Someone who does not think ideal theorizing has much bearing on combating injustice may feel impatient. Much of Milburn's vision turns on scaling what is still a niche and unaffordable source of animal protein while the food system remains deeply unjust. So one could be forgiven for not sharing his optimism concerning the economic prospects of cellular agriculture, even in the face of growing demand for meat and fledgling plant-based meat sales. Later chapters partly address this concern.
Chapter 6 brings us back to earth. Milburn argues small farms could collect eggs from well-treated chickens, though likely not at current cheap prices. This is not just about backyard chickens, but commercial farms where egg-laying hens are treated as workers (unlike their backyard counterparts who are more like companions) producing real (not cultivated) eggs. This may be the most compelling illustration of Milburn's positive vision of a non-vegan, rights-respecting zoopolis, where we get to live with animals while respectfully eating their products. Unlike the previously foreshadowed industries, this vision does not hang on expensive technologies or conflict with entrenched psychological resistance. A truly respectful farm would be nothing like current industrial or even organic production though, where hens are exclusively expendable commodities. Yet you could still have your omelet.

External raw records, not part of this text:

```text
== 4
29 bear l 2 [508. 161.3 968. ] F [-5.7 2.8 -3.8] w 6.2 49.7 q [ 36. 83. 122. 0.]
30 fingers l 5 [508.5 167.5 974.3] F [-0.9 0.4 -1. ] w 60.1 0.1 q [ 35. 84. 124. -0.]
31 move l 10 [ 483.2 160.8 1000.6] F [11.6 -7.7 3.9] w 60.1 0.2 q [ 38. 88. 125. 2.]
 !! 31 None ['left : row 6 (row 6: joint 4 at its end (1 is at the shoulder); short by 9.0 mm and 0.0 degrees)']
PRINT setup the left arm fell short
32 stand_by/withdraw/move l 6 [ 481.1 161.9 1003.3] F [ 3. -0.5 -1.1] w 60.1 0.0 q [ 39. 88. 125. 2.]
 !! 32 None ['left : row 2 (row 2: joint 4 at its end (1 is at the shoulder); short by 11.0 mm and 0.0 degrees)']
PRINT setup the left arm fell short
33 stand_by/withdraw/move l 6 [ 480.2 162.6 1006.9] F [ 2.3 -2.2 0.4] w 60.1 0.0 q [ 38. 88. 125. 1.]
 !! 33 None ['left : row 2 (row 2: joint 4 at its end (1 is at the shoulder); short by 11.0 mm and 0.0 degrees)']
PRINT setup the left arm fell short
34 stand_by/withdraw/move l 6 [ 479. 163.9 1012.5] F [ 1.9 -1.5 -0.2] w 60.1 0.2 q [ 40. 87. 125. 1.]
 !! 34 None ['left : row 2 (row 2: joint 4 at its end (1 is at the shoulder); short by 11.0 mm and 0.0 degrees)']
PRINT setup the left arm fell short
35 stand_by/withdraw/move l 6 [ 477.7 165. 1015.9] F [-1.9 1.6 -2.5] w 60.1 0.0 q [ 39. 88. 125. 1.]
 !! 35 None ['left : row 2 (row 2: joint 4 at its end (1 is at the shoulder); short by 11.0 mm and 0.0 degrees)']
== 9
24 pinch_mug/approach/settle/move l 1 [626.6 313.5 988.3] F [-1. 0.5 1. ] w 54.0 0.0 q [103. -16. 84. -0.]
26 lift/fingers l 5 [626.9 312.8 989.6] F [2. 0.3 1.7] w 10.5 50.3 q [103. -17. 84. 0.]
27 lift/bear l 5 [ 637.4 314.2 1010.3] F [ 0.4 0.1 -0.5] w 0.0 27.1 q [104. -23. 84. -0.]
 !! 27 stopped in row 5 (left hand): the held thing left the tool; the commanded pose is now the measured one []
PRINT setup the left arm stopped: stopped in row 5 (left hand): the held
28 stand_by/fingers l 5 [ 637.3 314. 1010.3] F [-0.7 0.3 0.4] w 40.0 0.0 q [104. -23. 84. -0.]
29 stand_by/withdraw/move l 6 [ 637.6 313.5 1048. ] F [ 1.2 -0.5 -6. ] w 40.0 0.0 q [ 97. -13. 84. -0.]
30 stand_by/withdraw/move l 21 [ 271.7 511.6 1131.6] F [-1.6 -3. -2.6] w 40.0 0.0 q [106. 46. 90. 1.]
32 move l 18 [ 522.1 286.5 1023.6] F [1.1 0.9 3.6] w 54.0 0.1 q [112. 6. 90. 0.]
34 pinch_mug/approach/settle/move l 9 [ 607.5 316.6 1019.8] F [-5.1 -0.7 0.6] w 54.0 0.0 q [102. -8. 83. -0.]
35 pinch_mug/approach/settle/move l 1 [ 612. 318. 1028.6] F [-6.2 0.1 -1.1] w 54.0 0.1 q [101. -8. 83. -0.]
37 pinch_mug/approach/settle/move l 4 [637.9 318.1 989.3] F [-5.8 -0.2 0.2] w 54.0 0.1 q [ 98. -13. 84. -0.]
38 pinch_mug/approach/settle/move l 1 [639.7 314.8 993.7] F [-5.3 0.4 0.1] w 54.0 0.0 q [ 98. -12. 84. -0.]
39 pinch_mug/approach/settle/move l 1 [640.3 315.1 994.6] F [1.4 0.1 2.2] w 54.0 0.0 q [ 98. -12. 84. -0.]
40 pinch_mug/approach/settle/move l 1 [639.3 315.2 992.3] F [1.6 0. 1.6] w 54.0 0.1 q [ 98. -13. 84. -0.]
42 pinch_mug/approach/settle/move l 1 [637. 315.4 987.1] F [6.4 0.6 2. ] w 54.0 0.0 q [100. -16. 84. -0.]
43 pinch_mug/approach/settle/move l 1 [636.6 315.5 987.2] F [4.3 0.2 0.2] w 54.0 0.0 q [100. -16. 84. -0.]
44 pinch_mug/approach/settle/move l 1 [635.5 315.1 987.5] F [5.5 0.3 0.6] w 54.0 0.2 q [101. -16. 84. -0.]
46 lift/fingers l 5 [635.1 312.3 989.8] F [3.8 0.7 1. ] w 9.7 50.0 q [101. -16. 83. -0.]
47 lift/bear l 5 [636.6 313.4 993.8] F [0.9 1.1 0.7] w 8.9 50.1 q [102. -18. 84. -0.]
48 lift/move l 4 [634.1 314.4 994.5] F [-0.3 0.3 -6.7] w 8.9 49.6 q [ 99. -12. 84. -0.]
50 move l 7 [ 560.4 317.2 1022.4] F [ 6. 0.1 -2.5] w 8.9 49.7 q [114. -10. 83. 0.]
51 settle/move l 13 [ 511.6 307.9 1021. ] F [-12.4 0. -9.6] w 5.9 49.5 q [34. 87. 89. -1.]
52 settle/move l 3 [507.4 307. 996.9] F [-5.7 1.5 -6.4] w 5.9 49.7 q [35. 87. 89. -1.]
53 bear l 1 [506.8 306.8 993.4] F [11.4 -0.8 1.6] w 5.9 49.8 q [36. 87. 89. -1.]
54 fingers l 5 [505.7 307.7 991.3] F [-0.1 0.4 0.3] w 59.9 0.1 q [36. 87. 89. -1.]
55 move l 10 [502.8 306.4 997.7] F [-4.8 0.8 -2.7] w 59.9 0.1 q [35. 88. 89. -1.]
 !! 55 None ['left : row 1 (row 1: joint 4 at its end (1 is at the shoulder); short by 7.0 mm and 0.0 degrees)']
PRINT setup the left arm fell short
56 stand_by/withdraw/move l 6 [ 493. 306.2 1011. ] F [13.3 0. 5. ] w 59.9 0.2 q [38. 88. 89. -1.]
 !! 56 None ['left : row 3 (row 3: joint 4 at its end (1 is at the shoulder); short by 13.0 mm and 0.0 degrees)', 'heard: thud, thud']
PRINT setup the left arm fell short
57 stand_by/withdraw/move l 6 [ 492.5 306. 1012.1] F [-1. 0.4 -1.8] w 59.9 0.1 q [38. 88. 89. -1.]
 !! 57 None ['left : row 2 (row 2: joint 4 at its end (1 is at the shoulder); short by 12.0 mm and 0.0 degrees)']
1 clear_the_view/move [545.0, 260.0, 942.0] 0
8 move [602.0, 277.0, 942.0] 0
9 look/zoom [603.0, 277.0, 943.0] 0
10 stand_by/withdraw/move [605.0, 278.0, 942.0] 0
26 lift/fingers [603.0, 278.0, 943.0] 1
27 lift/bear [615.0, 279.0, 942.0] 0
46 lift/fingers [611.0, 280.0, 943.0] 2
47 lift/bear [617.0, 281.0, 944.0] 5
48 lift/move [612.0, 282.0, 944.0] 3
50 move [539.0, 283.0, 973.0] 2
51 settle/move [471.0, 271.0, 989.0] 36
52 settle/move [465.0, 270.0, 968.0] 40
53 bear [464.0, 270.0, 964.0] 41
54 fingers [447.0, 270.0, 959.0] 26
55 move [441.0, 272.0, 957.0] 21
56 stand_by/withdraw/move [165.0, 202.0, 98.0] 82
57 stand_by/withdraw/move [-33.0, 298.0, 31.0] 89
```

Finally, Chapter 7 explores the implications of Milburn's account of an animal-rights-respecting food system for states and individuals, and in particular policymakers and activists. Because they are in the business of supplying an account of a food system, Milburn's arguments have been rightly focused on institutions – in the tradition of theories of justice and political liberalism, eschewing the more common focus on individual attitudes and consumer behavior. This chapter also gratifies the non-ideal theory reader with some interesting reflections on eating within the current food system. Milburn never shies away from uncertainty – the zoopolis sketched in these pages is anything but a definitive statement – and this chapter makes it especially clear.
Milburn brings welcome nuance to the discussion of animals’ political rights and stands out from an overwhelmingly anthropocentric literature on “food justice.” Few books in the field can provoke and engage readers from a wide range of persuasions like this one. Lucidly written, richly informed, impeccably structured, and conscientiously argued, it should be read by anyone interested in animal ethics, animal political theory, and food studies. A short review cannot do justice to the book's level of detail – Milburn's evocative descriptions of many cuisines and traditional dishes worldwide – or the crisp and precise yet witty and lively style. Utilitas readers will not find much discussion of consequentialism to chew on, but Milburn makes his commitments clear from the outset – this is a book about justice and rights, in the liberal tradition. Yet I also find that Milburn sees, like John Stuart Mill, justice and making the world better as deeply connected.